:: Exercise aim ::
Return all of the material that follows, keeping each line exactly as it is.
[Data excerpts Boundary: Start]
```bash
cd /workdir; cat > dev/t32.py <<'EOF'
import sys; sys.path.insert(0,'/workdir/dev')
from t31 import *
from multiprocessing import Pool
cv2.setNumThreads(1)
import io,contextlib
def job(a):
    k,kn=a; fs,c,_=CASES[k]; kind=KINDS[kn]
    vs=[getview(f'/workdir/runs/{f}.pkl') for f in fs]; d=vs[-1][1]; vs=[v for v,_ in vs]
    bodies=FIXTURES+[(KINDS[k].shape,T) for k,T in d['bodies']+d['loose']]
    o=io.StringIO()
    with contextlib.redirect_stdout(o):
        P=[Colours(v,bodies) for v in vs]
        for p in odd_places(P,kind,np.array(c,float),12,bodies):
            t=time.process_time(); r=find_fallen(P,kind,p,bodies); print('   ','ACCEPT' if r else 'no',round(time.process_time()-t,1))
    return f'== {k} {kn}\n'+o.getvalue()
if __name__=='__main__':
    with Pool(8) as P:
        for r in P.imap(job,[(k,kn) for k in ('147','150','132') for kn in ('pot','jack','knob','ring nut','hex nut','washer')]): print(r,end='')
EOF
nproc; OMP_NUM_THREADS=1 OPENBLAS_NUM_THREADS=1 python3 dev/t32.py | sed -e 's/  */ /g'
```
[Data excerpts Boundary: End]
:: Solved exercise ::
```bash
cd /workdir; cat > dev/t32.py <<'EOF'
import sys; sys.path.insert(0,'/workdir/dev')
from t31 import *
from multiprocessing import Pool
cv2.setNumThreads(1)
import io,contextlib
def job(a):
    k,kn=a; fs,c,_=CASES[k]; kind=KINDS[kn]
    vs=[getview(f'/workdir/runs/{f}.pkl') for f in fs]; d=vs[-1][1]; vs=[v for v,_ in vs]
    bodies=FIXTURES+[(KINDS[k].shape,T) for k,T in d['bodies']+d['loose']]
    o=io.StringIO()
    with contextlib.redirect_stdout(o):
        P=[Colours(v,bodies) for v in vs]
        for p in odd_places(P,kind,np.array(c,float),12,bodies):
            t=time.process_time(); r=find_fallen(P,kind,p,bodies); print('   ','ACCEPT' if r else 'no',round(time.process_time()-t,1))
    return f'== {k} {kn}\n'+o.getvalue()
if __name__=='__main__':
    with Pool(8) as P:
        for r in P.imap(job,[(k,kn) for k in ('147','150','132') for kn in ('pot','jack','knob','ring nut','hex nut','washer')]): print(r,end='')
EOF
nproc; OMP_NUM_THREADS=1 OPENBLAS_NUM_THREADS=1 python3 dev/t32.py | sed -e 's/  */ /g'
```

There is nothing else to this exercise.